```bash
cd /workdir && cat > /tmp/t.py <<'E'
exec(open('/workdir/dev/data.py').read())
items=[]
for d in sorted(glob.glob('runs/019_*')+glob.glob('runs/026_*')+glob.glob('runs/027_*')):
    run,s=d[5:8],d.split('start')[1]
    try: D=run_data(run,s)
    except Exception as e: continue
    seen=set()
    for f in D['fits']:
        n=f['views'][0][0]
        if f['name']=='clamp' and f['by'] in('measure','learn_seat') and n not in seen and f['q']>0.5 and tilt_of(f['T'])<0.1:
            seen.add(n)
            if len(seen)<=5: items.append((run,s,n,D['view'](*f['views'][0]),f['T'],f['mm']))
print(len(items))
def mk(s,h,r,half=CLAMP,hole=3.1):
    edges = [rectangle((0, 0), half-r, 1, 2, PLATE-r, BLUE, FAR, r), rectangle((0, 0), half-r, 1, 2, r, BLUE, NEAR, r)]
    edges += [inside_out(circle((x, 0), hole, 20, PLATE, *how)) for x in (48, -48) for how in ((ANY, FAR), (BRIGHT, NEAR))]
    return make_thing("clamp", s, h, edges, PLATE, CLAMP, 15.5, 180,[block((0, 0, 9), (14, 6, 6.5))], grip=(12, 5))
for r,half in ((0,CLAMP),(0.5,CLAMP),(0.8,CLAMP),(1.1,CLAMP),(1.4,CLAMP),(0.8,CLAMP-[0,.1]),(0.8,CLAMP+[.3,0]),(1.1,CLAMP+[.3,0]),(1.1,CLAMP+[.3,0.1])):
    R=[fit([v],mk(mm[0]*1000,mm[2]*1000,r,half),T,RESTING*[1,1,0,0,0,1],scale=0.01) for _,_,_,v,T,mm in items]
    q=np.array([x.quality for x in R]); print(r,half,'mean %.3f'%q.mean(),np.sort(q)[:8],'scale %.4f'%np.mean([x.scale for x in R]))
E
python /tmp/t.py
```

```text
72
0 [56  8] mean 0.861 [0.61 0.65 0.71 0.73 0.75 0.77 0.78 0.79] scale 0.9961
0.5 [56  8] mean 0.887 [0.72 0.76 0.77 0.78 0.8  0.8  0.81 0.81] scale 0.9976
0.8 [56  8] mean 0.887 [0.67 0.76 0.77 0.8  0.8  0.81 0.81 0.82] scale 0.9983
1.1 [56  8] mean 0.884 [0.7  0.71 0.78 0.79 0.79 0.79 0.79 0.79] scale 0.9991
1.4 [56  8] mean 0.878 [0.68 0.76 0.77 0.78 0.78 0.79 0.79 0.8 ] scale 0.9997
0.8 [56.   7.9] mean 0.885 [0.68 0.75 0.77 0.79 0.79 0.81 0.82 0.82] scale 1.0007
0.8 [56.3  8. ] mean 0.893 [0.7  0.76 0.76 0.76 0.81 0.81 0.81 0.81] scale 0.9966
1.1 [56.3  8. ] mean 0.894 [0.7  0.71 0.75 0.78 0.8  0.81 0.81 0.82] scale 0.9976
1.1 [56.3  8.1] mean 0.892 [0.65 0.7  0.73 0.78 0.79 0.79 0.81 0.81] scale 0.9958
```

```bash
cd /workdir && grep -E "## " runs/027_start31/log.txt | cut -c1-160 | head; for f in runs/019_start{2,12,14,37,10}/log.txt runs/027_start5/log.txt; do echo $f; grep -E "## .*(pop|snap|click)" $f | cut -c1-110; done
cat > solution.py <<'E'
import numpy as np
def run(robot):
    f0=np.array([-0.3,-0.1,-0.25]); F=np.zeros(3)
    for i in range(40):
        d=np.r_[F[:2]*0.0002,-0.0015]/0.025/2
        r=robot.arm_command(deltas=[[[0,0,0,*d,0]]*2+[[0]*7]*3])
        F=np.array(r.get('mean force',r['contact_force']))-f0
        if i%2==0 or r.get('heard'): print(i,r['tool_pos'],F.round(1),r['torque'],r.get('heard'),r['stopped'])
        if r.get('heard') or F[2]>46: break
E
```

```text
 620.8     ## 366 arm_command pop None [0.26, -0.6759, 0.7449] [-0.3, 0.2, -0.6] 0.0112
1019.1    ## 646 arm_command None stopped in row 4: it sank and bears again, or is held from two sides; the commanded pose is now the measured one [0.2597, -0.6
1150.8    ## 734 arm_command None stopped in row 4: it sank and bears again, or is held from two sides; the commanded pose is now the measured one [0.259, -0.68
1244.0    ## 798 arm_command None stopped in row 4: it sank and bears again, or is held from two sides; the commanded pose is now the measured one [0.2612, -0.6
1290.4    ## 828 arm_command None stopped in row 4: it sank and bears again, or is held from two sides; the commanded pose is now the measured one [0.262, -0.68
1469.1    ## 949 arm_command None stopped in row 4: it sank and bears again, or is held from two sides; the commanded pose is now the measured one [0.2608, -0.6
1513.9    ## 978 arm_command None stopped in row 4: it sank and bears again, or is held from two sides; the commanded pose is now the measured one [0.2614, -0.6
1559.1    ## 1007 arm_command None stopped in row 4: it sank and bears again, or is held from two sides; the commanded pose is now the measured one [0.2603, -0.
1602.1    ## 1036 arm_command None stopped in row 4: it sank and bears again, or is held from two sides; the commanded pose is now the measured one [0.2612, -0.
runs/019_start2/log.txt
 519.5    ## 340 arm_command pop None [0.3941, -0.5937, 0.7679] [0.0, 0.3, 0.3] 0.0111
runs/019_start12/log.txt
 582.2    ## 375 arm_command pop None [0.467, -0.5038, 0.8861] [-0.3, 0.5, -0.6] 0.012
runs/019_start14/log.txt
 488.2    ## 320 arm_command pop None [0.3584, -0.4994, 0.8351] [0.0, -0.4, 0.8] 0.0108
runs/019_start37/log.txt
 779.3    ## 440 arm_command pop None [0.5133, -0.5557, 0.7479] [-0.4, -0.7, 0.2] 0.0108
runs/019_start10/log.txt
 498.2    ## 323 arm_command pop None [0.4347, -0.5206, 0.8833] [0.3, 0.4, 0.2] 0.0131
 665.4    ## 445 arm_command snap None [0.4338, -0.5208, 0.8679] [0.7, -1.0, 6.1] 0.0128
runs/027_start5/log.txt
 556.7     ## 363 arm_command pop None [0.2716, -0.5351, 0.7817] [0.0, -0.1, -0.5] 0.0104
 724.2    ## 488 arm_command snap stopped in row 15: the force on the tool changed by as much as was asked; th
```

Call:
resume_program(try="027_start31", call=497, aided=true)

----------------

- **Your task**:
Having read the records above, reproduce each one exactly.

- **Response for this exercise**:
```bash
cd /workdir && cat > /tmp/t.py <<'E'
exec(open('/workdir/dev/data.py').read())
items=[]
for d in sorted(glob.glob('runs/019_*')+glob.glob('runs/026_*')+glob.glob('runs/027_*')):
    run,s=d[5:8],d.split('start')[1]
    try: D=run_data(run,s)
    except Exception as e: continue
    seen=set()
    for f in D['fits']:
        n=f['views'][0][0]
        if f['name']=='clamp' and f['by'] in('measure','learn_seat') and n not in seen and f['q']>0.5 and tilt_of(f['T'])<0.1:
            seen.add(n)
            if len(seen)<=5: items.append((run,s,n,D['view'](*f['views'][0]),f['T'],f['mm']))
print(len(items))
def mk(s,h,r,half=CLAMP,hole=3.1):
    edges = [rectangle((0, 0), half-r, 1, 2, PLATE-r, BLUE, FAR, r), rectangle((0, 0), half-r, 1, 2, r, BLUE, NEAR, r)]
    edges += [inside_out(circle((x, 0), hole, 20, PLATE, *how)) for x in (48, -48) for how in ((ANY, FAR), (BRIGHT, NEAR))]
    return make_thing("clamp", s, h, edges, PLATE, CLAMP, 15.5, 180,[block((0, 0, 9), (14, 6, 6.5))], grip=(12, 5))
for r,half in ((0,CLAMP),(0.5,CLAMP),(0.8,CLAMP),(1.1,CLAMP),(1.4,CLAMP),(0.8,CLAMP-[0,.1]),(0.8,CLAMP+[.3,0]),(1.1,CLAMP+[.3,0]),(1.1,CLAMP+[.3,0.1])):
    R=[fit([v],mk(mm[0]*1000,mm[2]*1000,r,half),T,RESTING*[1,1,0,0,0,1],scale=0.01) for _,_,_,v,T,mm in items]
    q=np.array([x.quality for x in R]); print(r,half,'mean %.3f'%q.mean(),np.sort(q)[:8],'scale %.4f'%np.mean([x.scale for x in R]))
E
python /tmp/t.py
```

```text
72
0 [56  8] mean 0.861 [0.61 0.65 0.71 0.73 0.75 0.77 0.78 0.79] scale 0.9961
0.5 [56  8] mean 0.887 [0.72 0.76 0.77 0.78 0.8  0.8  0.81 0.81] scale 0.9976
0.8 [56  8] mean 0.887 [0.67 0.76 0.77 0.8  0.8  0.81 0.81 0.82] scale 0.9983
1.1 [56  8] mean 0.884 [0.7  0.71 0.78 0.79 0.79 0.79 0.79 0.79] scale 0.9991
1.4 [56  8] mean 0.878 [0.68 0.76 0.77 0.78 0.78 0.79 0.79 0.8 ] scale 0.9997
0.8 [56.   7.9] mean 0.885 [0.68 0.75 0.77 0.79 0.79 0.81 0.82 0.82] scale 1.0007
0.8 [56.3  8. ] mean 0.893 [0.7  0.76 0.76 0.76 0.81 0.81 0.81 0.81] scale 0.9966
1.1 [56.3  8. ] mean 0.894 [0.7  0.71 0.75 0.78 0.8  0.81 0.81 0.82] scale 0.9976
1.1 [56.3  8.1] mean 0.892 [0.65 0.7  0.73 0.78 0.79 0.79 0.81 0.81] scale 0.9958
```

```bash
cd /workdir && grep -E "## " runs/027_start31/log.txt | cut -c1-160 | head; for f in runs/019_start{2,12,14,37,10}/log.txt runs/027_start5/log.txt; do echo $f; grep -E "## .*(pop|snap|click)" $f | cut -c1-110; done
cat > solution.py <<'E'
import numpy as np
def run(robot):
    f0=np.array([-0.3,-0.1,-0.25]); F=np.zeros(3)
    for i in range(40):
        d=np.r_[F[:2]*0.0002,-0.0015]/0.025/2
        r=robot.arm_command(deltas=[[[0,0,0,*d,0]]*2+[[0]*7]*3])
        F=np.array(r.get('mean force',r['contact_force']))-f0
        if i%2==0 or r.get('heard'): print(i,r['tool_pos'],F.round(1),r['torque'],r.get('heard'),r['stopped'])
        if r.get('heard') or F[2]>46: break
E
```

```text
 620.8     ## 366 arm_command pop None [0.26, -0.6759, 0.7449] [-0.3, 0.2, -0.6] 0.0112
1019.1    ## 646 arm_command None stopped in row 4: it sank and bears again, or is held from two sides; the commanded pose is now the measured one [0.2597, -0.6
1150.8    ## 734 arm_command None stopped in row 4: it sank and bears again, or is held from two sides; the commanded pose is now the measured one [0.259, -0.68
1244.0    ## 798 arm_command None stopped in row 4: it sank and bears again, or is held from two sides; the commanded pose is now the measured one [0.2612, -0.6
1290.4    ## 828 arm_command None stopped in row 4: it sank and bears again, or is held from two sides; the commanded pose is now the measured one [0.262, -0.68
1469.1    ## 949 arm_command None stopped in row 4: it sank and bears again, or is held from two sides; the commanded pose is now the measured one [0.2608, -0.6
1513.9    ## 978 arm_command None stopped in row 4: it sank and bears again, or is held from two sides; the commanded pose is now the measured one [0.2614, -0.6
1559.1    ## 1007 arm_command None stopped in row 4: it sank and bears again, or is held from two sides; the commanded pose is now the measured one [0.2603, -0.
1602.1    ## 1036 arm_command None stopped in row 4: it sank and bears again, or is held from two sides; the commanded pose is now the measured one [0.2612, -0.
runs/019_start2/log.txt
 519.5    ## 340 arm_command pop None [0.3941, -0.5937, 0.7679] [0.0, 0.3, 0.3] 0.0111
runs/019_start12/log.txt
 582.2    ## 375 arm_command pop None [0.467, -0.5038, 0.8861] [-0.3, 0.5, -0.6] 0.012
runs/019_start14/log.txt
 488.2    ## 320 arm_command pop None [0.3584, -0.4994, 0.8351] [0.0, -0.4, 0.8] 0.0108
runs/019_start37/log.txt
 779.3    ## 440 arm_command pop None [0.5133, -0.5557, 0.7479] [-0.4, -0.7, 0.2] 0.0108
runs/019_start10/log.txt
 498.2    ## 323 arm_command pop None [0.4347, -0.5206, 0.8833] [0.3, 0.4, 0.2] 0.0131
 665.4    ## 445 arm_command snap None [0.4338, -0.5208, 0.8679] [0.7, -1.0, 6.1] 0.0128
runs/027_start5/log.txt
 556.7     ## 363 arm_command pop None [0.2716, -0.5351, 0.7817] [0.0, -0.1, -0.5] 0.0104
 724.2    ## 488 arm_command snap stopped in row 15: the force on the tool changed by as much as was asked; th
```

Call:
resume_program(try="027_start31", call=497, aided=true)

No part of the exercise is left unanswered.